Rotavírus: Diagnóstico e Manejo da Gastroenterite Viral

MedEvo Simulado — Prova 2026

Enunciado

Um lactente de 8 meses é levado à Unidade de Pronto Atendimento com quadro de vômitos incoercíveis há 24 horas, seguidos de febre baixa (37,8°C) e episódios frequentes de diarreia aquosa, explosiva, sem presença de muco ou sangue. A mãe relata que a criança frequenta creche e outros colegas apresentam sintomas semelhantes. Ao exame físico, o paciente apresenta-se irritado, com mucosas secas, fontanela levemente deprimida e sinal do prego com retorno em menos de 2 segundos. A imagem a seguir ilustra o trato gastrointestinal e, no detalhe circular à direita, a morfologia ultraestrutural do agente etiológico identificado no aspirado retal deste paciente. Com base na apresentação clínica e nos achados iconográficos, assinale a alternativa correta:

Alternativas

  1. A) O agente representado é o Rotavírus, membro da família Reoviridae, cuja estrutura em camadas concêntricas assemelha-se a uma roda, sendo a principal causa de diarreia grave em lactentes não vacinados.
  2. B) A imagem destaca o Norovírus, principal causa de surtos de gastroenterite em ambientes fechados, caracterizado por ser um vírus de RNA fita simples, com cápsula icosaédrica simples e sem envelope.
  3. C) O detalhe ampliado mostra o Adenovírus entérico (sorotipos 40 e 41), que tipicamente causa quadros de diarreia mais prolongados que os demais vírus, apresentando morfologia de fibras projetadas do capsídeo.
  4. D) Trata-se de uma infecção por Shigella sp., uma bactéria invasiva que coloniza o intestino delgado e grosso, representada na imagem pelo seu mecanismo de destruição da mucosa mediado por toxinas citotóxicas.

Pérola Clínica

Rotavírus = Diarreia aquosa explosiva + Morfologia em 'roda' + Principal causa viral grave em lactentes.

Resumo-Chave

O Rotavírus (família Reoviridae) causa gastroenterite grave em lactentes, caracterizada por vômitos e diarreia aquosa explosiva, com morfologia ultraestrutural típica de roda (rota).

Contexto Educacional

A gastroenterite por Rotavírus é uma das principais causas de morbimortalidade infantil global. O vírus infecta os enterócitos maduros das vilosidades do intestino delgado, levando à má absorção e diarreia osmótica e secretora. O diagnóstico é predominantemente clínico, mas a microscopia eletrônica ou testes rápidos de imunoensaio podem confirmar o agente. O tratamento foca na terapia de reidratação (oral ou venosa conforme o grau de desidratação) e na manutenção da oferta nutricional para evitar a desnutrição secundária.

Perguntas Frequentes

Como diferenciar clinicamente Rotavírus de causas bacterianas?
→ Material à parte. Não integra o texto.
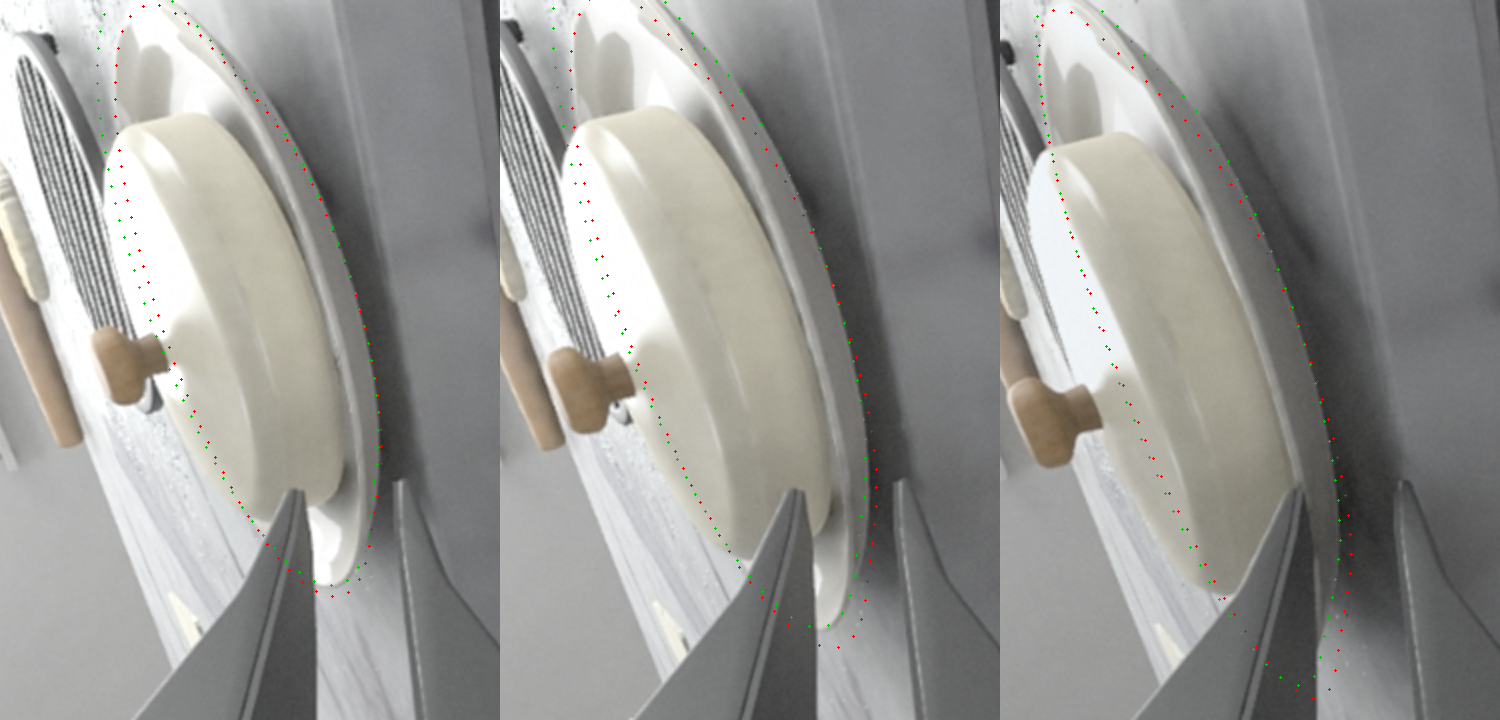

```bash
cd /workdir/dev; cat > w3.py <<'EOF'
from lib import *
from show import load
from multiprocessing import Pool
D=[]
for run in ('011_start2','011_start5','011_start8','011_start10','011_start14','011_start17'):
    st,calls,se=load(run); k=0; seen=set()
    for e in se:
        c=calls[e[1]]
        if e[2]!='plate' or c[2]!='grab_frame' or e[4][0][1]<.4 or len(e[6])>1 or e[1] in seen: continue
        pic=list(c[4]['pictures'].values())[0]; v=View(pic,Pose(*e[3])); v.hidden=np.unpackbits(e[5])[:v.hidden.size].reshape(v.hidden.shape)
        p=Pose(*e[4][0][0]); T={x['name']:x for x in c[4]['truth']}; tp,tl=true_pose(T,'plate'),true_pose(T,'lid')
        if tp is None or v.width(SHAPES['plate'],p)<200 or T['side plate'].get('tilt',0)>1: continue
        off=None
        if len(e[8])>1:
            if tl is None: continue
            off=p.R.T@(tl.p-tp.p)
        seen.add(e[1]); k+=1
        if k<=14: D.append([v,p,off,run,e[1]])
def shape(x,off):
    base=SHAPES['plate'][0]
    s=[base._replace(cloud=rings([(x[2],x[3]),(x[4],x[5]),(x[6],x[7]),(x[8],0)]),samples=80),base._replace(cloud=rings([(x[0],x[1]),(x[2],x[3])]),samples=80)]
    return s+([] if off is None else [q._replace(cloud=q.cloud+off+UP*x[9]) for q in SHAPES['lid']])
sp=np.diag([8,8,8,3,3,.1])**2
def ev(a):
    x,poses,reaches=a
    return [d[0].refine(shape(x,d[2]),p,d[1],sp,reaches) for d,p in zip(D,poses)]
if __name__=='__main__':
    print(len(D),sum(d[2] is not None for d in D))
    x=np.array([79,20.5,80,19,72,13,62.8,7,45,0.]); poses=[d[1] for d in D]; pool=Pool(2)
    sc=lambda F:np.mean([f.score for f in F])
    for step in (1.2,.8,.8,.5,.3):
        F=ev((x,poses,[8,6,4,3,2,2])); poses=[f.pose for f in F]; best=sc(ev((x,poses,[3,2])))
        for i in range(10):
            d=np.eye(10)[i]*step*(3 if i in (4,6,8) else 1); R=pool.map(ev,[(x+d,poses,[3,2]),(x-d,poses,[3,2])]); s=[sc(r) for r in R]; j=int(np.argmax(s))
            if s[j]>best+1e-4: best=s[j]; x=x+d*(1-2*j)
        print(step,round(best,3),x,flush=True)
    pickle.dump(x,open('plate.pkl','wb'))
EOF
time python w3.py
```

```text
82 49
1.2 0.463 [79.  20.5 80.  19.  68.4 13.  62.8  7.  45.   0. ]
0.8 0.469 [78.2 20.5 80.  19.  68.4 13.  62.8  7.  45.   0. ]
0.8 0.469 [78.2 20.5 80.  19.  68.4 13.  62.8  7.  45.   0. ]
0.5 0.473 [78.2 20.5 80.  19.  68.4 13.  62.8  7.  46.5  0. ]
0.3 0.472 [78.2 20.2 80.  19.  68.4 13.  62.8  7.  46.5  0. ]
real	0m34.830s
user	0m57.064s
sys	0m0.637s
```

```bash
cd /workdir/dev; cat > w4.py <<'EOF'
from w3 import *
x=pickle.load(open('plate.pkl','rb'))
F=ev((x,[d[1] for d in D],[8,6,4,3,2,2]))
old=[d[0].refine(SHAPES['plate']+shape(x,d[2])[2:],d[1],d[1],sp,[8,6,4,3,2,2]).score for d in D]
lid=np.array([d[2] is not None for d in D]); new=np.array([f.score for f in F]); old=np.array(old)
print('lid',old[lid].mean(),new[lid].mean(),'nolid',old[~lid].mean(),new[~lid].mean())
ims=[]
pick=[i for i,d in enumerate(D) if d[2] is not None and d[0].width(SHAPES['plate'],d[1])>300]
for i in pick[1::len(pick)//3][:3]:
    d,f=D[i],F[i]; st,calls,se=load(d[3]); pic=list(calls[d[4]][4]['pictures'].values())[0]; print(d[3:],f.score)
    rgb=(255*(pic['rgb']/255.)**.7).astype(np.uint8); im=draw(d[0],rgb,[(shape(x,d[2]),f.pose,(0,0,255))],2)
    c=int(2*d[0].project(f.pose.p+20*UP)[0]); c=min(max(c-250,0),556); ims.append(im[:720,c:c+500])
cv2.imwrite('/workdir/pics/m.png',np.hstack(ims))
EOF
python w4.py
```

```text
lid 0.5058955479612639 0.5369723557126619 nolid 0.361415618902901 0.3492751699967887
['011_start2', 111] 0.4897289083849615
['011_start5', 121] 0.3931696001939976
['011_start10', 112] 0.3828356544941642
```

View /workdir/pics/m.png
O Rotavírus causa tipicamente uma diarreia aquosa, explosiva, sem presença de sangue ou muco, frequentemente precedida por vômitos e febre baixa. Em contraste, causas bacterianas invasivas como Shigella ou Campylobacter costumam apresentar disenteria (sangue/muco), febre alta e dor abdominal intensa.

Qual a importância da vacinação contra o Rotavírus?

A introdução da vacina (monovalente ou pentavalente) no calendário vacinal reduziu drasticamente as internações por desidratação grave e a mortalidade infantil por diarreia. É uma vacina de vírus vivo atenuado, contraindicada em casos de história prévia de invaginação intestinal ou malformações gastrointestinais não corrigidas.

Quais os principais sinais de desidratação em lactentes?

Os sinais clínicos incluem irritabilidade ou letargia, olhos encovados, mucosas secas, fontanela deprimida, sinal do prego (turgor cutâneo) com retorno lentificado e tempo de enchimento capilar prolongado (> 2 segundos). O manejo depende da classificação da gravidade da desidratação.